M. Alejandro Gaytán Cervantes
A esta hora, en el atestado metro de Nueva York, viaja una muchedumbre compuesta por una diversidad humana en la que las mujeres elegantes con portafolio de fina piel que hace juego con su lujosa vestimenta y hombres con su máquina portátil, se confunden con señoras obesas y sudorosas; viejas con vestidos coloridos, ancianos de corbata y saco, jóvenes punks, darketos; además; se esparcen en los vagones, los olores, colores y vestimentas de diferentes culturas: chinos, musulmanes, hindúes, africanos, judíos, latinos…
El Rabino Abraham, de riguroso negro, ataviado con sus caireles, peiot, sombrero de ala delgada y un gran abrigo que cubre sus vestimentas religiosas, viaja ensimismado con su libro sagrado del que nunca se despega; en silencio reza sus oraciones. No parece ser parte de esa Babel; nada lo inmuta, no pierde la concentración en su lectura.
Afuera, en la ciudad, el calor, de cerca de 40 grados, derrite las fachadas de los elevados edificios, el asfalto de calles y avenidas y a la gente; que, aunque se suba al metro con aire acondicionado, por largo tiempo siente el impacto de la temperatura exterior. Pero el hebreo, aún con su pesada vestimenta de judío ortodoxo no parece sentirlo.
En la siguiente estación, el metro se detiene y abre sus puertas, baja y sube un tumulto de personas; entre estas se distingue una joven hermosa, de un cuerpo atractivo, con sus jeans y una playera blanca de tela muy delgada, que hace notoria la ausencia de ropa interior; su cuerpo está sudado, por lo que su indumentaria se le adhiere; tiene un hermoso rostro y joviales ademanes.

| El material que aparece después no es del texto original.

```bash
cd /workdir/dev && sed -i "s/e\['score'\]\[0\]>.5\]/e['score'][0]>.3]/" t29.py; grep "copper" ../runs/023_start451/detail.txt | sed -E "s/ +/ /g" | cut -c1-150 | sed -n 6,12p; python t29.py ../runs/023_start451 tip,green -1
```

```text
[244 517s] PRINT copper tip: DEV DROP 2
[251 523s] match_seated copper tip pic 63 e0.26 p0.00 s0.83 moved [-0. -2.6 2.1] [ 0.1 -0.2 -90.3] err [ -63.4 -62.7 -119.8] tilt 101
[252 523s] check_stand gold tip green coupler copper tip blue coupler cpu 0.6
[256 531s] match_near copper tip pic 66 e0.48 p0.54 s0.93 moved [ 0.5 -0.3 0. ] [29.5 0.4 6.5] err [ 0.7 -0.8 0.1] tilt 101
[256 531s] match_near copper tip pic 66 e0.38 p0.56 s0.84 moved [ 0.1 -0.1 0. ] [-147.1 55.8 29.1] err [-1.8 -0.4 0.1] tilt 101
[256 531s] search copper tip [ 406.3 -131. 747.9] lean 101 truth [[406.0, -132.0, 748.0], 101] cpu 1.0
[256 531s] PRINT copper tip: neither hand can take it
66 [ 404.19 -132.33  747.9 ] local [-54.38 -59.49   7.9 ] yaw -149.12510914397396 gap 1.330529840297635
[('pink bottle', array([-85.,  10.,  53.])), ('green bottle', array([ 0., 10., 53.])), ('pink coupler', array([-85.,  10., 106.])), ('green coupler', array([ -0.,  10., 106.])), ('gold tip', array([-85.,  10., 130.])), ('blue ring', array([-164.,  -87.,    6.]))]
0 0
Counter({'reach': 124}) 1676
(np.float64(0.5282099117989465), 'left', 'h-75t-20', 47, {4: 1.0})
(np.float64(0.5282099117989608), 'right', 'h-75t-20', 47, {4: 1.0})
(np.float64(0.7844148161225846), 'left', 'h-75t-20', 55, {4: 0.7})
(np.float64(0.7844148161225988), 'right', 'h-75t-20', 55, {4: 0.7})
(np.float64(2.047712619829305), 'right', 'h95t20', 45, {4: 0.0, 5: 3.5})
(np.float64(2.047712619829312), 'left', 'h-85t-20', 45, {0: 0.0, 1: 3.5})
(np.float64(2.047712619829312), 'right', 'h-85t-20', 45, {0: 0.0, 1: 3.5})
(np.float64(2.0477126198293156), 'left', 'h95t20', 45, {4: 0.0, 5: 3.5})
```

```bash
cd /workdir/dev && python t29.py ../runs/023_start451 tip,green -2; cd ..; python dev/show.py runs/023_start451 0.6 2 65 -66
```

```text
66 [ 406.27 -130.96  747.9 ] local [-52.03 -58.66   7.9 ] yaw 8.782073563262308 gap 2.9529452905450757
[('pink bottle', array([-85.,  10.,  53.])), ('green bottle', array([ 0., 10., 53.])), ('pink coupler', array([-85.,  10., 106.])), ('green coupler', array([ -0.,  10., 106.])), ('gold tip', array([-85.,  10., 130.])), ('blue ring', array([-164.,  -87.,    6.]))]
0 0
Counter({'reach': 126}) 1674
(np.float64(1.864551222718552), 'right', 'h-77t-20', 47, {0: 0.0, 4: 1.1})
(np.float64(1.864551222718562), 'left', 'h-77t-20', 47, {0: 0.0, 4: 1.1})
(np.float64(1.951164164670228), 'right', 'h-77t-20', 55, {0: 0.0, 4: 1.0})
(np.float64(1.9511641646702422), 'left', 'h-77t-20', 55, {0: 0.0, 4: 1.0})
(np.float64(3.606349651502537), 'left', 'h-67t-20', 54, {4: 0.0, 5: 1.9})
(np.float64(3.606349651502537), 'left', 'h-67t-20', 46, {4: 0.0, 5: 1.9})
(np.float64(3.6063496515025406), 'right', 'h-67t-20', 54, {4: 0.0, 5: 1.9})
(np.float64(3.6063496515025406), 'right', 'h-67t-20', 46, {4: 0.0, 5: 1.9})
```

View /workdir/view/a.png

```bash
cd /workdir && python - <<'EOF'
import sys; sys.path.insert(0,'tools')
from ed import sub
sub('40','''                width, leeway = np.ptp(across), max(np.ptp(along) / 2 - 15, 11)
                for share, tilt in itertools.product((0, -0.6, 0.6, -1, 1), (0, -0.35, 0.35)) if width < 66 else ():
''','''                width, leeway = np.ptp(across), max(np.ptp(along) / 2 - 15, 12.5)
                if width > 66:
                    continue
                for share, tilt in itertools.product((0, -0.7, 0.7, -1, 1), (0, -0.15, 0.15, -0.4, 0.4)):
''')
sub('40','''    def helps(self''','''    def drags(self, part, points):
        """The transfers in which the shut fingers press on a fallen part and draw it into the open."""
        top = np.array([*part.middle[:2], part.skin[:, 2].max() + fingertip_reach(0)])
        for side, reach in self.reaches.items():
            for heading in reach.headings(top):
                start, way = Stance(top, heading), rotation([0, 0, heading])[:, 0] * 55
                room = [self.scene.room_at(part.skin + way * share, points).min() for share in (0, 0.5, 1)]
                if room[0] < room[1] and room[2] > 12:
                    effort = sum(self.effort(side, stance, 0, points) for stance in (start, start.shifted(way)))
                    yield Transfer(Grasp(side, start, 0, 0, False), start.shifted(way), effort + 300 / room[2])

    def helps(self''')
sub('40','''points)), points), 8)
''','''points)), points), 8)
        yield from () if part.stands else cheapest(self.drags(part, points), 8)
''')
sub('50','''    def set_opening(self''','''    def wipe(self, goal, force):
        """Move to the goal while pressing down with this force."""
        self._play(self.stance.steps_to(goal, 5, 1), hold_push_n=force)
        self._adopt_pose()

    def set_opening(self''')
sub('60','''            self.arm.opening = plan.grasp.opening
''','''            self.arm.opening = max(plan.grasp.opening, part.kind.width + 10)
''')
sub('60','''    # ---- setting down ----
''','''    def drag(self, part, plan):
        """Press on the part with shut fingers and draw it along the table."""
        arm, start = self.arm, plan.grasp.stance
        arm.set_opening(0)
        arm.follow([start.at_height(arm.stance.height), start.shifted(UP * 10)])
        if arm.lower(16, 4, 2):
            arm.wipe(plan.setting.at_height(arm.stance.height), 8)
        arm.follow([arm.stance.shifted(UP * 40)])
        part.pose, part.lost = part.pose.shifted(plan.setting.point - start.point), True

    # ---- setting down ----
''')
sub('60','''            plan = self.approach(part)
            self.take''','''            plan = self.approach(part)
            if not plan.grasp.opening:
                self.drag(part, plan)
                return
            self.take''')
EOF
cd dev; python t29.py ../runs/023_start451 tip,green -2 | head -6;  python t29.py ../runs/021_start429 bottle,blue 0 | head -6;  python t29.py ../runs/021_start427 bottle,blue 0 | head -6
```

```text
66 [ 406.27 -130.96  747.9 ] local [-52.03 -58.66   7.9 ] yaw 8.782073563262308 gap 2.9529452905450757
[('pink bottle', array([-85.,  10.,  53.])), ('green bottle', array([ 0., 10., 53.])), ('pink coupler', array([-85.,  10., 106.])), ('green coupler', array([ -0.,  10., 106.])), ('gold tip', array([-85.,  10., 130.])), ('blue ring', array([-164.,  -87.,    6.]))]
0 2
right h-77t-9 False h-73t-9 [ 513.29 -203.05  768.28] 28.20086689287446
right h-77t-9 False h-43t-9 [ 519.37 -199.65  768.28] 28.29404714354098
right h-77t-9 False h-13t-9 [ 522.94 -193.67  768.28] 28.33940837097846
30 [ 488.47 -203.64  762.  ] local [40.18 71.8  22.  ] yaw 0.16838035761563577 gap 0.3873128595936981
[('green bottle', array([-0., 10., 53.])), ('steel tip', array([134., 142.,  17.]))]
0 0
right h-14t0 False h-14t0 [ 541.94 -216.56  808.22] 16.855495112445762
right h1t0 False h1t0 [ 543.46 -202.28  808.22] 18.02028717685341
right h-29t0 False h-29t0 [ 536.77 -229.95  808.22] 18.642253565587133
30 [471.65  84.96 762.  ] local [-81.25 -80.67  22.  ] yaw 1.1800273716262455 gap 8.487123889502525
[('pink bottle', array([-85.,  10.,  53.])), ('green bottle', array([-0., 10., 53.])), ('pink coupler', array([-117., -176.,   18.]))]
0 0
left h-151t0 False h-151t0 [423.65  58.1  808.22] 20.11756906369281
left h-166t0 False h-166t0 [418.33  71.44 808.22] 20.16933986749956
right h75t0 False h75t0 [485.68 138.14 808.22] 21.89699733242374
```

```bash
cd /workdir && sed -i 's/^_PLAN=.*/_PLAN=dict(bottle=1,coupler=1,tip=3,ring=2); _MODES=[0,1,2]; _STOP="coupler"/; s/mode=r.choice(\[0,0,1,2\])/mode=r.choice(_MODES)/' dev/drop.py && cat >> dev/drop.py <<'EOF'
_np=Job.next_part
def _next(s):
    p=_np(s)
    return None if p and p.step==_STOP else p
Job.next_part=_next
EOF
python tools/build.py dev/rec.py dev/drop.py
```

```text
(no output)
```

La joven se acomoda, de pie, cerca del rabí y se afianza de uno de los tubos con las manos por atrás, con el movimiento del tranvía se bambolea a su ritmo. En esa posición sus pechos resaltan aún más. Sin desearlo, en un enfrenón, estos quedan a centímetros del rostro del Rabí.
Lo intempestivo del momento, provoca que Abraham levante la cabeza y tropiece con una visión maravillosa. Su rostro casi toca los senos de la joven. La belleza de la perspectiva lo hace quedar con la boca abierta por una eternidad, hasta que recapacita y la cierra. Lo mismo hace con sus ojos; para no ver esa demoniaca, siniestra y maligna tentación; fuerte, fuerte, los enceguece.
Cuando se atreve a abrirlos nuevamente, ve a la joven que baja del carro; su corazón late explosivamente, por eso, sin pensarlo, apresurado, hace lo mismo; ella camina rápido; él va detrás sin detener el paso, vuela sin que su mirada pierda por un instante la cadencia de las caderas de la joven.
Lo que está haciendo, su forma de perseguirla, lo saca de quicio, nunca le había sucedido algo semejante. Pero aunque avanza con su paso más rápido, ella transita velozmente, por lo que él cada vez se aleja un poco más. Adelante, al llegar a un bloque de vivienda, su hermosa perseguida sube los pocos escalones y se pierde al cerrar la puerta.
Abraham hace una pausa, se detiene tratando de respirar, de pensar a su ritmo normal, sin perversos pensamientos; pero al prenderse una luz en el piso superior, pierde la compostura, pues lo que más desea es acercarse a ella. Entonces mueve los pies con gran fuerza y como si estuviera ascendiendo en una gran escalera eléctrica, por su gran ímpetu comienza a elevarse poco a poco, hasta llegar, en el aire, a la ventana de su anhelada desconocida.
Su silueta lo enloquece, al mirarla en el contraste con los muros de la recamara llenos de extravagantes pinturas; todo eso la ilumina y se marca aún más su figura; se desviste. Al quitarse la playera y presentarse en plenitud, la desea más que otra cosa. Necesita acercarse más y más; por ello pedalea sus piernas aún con mayor energía, hasta llegar a la ventana; Pero al chocar con su resistente cristal, su postura se pierde y comienza una caída vertiginosa en un abismo sin fin; cae y cae sin saber dónde o como será su impacto.
De pronto, un fuerte golpe en el cuerpo, producto del freno del vehículo, lo obliga a abrir los ojos. Continúa sentado en el metro. Descubre que ya se pasó tres estaciones de donde acostumbra descender. Al abrirse las portezuelas, sin perder la compostura apresura el paso para salir lo más pronto posible, tomar el metro de regreso y llegar a la cena donde lo están esperando.